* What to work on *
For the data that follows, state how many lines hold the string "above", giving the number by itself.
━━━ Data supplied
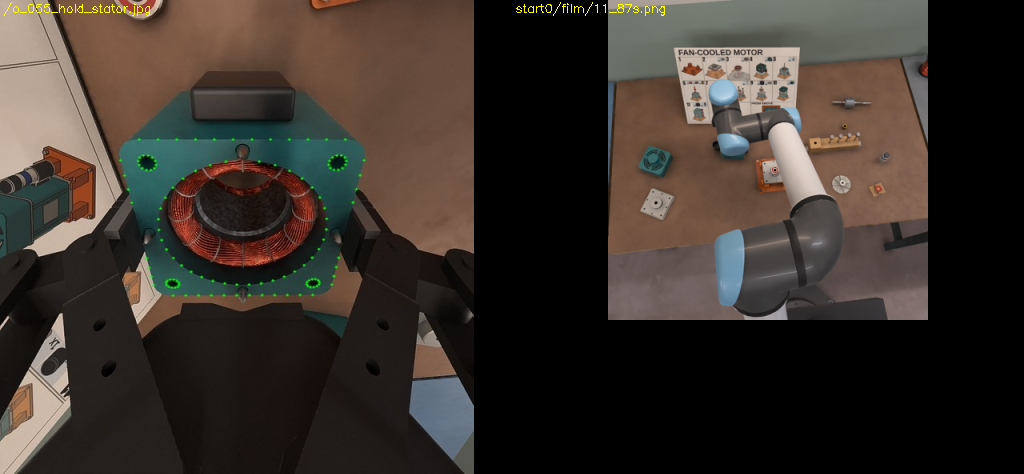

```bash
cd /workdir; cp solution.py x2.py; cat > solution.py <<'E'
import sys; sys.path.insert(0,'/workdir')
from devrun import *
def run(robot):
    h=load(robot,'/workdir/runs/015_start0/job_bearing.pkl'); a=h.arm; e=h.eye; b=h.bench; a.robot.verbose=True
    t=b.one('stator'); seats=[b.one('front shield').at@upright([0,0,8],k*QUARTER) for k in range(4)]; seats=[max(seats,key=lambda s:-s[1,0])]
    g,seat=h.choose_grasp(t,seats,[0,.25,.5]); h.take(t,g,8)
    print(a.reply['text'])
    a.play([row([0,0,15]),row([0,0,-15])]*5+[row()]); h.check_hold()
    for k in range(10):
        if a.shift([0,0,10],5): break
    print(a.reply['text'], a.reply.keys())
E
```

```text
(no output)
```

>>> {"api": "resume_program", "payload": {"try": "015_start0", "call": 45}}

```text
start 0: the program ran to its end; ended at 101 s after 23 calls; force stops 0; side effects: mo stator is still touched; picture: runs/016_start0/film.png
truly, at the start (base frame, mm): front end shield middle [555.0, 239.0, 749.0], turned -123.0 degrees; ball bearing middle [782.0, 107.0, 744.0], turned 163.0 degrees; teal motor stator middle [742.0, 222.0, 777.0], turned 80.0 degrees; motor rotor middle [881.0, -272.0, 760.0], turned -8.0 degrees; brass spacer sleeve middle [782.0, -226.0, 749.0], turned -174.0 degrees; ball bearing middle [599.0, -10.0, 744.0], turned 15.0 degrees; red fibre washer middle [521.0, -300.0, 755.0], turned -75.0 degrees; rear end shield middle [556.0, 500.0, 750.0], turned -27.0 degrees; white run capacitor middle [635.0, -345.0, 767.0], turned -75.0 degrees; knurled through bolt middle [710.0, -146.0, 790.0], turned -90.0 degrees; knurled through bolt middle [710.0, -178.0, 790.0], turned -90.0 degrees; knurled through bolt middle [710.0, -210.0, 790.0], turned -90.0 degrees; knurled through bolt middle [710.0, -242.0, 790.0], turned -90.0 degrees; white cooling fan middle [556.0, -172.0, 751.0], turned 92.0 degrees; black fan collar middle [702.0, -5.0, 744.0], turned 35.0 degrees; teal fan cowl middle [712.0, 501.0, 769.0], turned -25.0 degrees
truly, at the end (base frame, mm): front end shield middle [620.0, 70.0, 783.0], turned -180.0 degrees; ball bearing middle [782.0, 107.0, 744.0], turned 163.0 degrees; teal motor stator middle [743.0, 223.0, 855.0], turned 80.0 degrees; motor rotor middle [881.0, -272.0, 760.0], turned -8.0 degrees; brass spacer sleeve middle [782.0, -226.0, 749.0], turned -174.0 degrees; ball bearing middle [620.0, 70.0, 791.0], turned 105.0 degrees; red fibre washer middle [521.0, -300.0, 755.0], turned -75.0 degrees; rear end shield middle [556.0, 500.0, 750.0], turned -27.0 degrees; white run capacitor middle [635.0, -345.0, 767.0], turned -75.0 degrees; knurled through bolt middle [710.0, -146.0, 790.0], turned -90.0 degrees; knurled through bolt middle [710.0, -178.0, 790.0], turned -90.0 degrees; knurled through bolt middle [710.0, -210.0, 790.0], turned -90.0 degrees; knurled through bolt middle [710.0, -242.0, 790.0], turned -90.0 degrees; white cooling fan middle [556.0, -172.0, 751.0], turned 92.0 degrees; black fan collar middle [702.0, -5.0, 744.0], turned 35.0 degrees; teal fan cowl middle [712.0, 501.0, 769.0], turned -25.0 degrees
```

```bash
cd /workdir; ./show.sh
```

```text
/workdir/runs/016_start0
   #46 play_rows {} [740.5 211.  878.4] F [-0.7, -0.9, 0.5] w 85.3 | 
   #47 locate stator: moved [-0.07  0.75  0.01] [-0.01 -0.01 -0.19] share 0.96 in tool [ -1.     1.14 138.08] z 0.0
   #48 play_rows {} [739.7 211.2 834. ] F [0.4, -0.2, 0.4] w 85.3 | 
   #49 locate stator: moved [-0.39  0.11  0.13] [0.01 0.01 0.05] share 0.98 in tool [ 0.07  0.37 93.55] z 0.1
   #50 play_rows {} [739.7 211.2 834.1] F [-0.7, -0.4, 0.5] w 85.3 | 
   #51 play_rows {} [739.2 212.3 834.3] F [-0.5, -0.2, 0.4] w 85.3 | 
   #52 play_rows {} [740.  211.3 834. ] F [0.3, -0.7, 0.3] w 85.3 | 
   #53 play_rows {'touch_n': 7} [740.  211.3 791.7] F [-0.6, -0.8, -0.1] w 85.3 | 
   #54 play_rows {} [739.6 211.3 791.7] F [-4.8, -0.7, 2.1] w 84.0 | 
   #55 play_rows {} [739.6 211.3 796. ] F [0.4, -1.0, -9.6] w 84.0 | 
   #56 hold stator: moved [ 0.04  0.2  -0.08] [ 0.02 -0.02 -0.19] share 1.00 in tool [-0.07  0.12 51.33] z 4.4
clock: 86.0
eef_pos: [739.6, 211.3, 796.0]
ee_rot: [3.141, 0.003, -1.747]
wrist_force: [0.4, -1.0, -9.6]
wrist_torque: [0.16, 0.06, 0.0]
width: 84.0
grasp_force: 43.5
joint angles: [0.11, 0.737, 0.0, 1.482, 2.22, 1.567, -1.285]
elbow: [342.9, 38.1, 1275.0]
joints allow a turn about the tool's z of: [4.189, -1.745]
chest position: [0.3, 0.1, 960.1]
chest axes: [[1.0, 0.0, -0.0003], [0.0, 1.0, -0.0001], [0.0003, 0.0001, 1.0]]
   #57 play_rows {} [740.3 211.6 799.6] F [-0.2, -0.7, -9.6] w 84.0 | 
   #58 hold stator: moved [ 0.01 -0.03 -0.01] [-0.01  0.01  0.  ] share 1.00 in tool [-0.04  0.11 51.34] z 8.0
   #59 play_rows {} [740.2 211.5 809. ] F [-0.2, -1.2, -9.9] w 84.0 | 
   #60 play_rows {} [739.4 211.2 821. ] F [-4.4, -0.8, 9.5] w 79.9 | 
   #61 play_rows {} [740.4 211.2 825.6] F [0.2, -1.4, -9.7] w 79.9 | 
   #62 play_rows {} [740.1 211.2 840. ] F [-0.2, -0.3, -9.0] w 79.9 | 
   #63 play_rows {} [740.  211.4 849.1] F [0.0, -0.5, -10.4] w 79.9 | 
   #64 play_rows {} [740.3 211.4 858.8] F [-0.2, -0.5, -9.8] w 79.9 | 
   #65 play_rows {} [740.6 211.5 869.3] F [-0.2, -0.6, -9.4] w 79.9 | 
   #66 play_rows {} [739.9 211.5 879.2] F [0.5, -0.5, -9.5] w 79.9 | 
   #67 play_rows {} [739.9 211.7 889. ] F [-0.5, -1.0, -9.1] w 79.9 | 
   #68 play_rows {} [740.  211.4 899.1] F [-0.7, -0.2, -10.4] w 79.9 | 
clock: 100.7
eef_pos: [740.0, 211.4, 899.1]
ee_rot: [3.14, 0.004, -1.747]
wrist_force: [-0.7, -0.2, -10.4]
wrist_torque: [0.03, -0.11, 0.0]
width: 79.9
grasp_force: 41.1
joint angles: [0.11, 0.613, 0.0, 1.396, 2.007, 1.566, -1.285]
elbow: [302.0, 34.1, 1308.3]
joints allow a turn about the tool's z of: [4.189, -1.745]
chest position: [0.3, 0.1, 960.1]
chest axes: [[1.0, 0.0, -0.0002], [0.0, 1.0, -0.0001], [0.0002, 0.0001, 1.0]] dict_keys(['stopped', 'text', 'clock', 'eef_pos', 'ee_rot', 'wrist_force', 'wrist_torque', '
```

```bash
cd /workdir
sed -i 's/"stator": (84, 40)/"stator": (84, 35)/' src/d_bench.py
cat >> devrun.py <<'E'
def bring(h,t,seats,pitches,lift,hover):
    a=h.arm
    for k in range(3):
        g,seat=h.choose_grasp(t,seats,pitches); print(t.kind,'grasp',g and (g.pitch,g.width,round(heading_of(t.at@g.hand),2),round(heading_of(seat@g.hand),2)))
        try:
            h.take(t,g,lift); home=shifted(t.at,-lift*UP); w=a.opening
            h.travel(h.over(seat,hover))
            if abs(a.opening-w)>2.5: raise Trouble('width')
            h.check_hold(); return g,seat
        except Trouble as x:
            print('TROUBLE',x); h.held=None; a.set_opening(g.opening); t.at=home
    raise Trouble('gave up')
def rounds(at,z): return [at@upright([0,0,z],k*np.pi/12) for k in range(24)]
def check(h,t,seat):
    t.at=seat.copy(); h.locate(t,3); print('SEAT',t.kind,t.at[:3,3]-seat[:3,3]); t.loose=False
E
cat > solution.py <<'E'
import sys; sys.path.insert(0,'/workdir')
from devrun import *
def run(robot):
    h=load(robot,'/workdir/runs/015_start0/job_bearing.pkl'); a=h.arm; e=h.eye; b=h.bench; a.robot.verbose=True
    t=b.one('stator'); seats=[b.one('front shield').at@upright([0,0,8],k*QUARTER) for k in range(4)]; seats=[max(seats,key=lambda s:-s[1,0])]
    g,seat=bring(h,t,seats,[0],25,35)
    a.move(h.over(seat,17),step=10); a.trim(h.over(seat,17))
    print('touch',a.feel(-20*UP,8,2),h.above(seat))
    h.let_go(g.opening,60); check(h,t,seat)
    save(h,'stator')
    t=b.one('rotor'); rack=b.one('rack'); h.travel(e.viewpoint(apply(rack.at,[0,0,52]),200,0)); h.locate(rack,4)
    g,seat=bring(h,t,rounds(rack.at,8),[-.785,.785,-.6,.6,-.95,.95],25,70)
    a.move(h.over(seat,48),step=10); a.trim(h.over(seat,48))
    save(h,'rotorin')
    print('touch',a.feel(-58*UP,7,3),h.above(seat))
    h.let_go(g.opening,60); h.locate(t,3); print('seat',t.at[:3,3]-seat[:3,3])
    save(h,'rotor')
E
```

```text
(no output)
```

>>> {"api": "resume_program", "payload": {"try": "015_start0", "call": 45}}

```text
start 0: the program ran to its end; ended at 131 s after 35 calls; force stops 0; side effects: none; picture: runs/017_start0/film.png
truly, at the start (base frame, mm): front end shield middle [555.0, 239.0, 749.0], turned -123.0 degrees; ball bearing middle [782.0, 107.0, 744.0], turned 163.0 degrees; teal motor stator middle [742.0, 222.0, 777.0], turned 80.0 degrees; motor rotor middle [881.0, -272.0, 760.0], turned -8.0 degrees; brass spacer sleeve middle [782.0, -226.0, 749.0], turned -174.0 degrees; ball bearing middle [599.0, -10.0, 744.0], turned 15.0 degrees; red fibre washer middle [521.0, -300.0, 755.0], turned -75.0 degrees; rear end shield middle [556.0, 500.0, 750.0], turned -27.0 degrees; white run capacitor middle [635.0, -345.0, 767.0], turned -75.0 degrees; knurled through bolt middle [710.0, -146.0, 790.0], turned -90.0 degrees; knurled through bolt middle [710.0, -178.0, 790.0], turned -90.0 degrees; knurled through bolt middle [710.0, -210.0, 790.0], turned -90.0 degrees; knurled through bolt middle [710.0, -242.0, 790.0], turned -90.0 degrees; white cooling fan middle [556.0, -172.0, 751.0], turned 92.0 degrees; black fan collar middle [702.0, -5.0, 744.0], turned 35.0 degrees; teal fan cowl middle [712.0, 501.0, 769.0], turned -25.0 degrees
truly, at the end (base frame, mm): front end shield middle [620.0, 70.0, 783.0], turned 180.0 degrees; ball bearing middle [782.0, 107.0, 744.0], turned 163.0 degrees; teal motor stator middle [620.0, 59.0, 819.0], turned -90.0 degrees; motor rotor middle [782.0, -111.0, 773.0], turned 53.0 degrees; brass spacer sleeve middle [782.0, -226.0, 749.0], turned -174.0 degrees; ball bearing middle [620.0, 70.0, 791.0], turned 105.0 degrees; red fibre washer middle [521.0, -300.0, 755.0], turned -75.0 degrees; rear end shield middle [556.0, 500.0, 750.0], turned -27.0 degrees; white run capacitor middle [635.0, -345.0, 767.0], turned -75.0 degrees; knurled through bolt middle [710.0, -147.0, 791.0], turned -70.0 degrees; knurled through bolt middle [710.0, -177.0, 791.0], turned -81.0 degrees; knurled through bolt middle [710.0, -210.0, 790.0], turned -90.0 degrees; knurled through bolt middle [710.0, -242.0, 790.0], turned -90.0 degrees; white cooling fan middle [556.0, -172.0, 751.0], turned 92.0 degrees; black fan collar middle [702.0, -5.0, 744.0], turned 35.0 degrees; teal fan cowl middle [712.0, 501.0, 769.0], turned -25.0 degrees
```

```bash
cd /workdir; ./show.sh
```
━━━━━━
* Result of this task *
2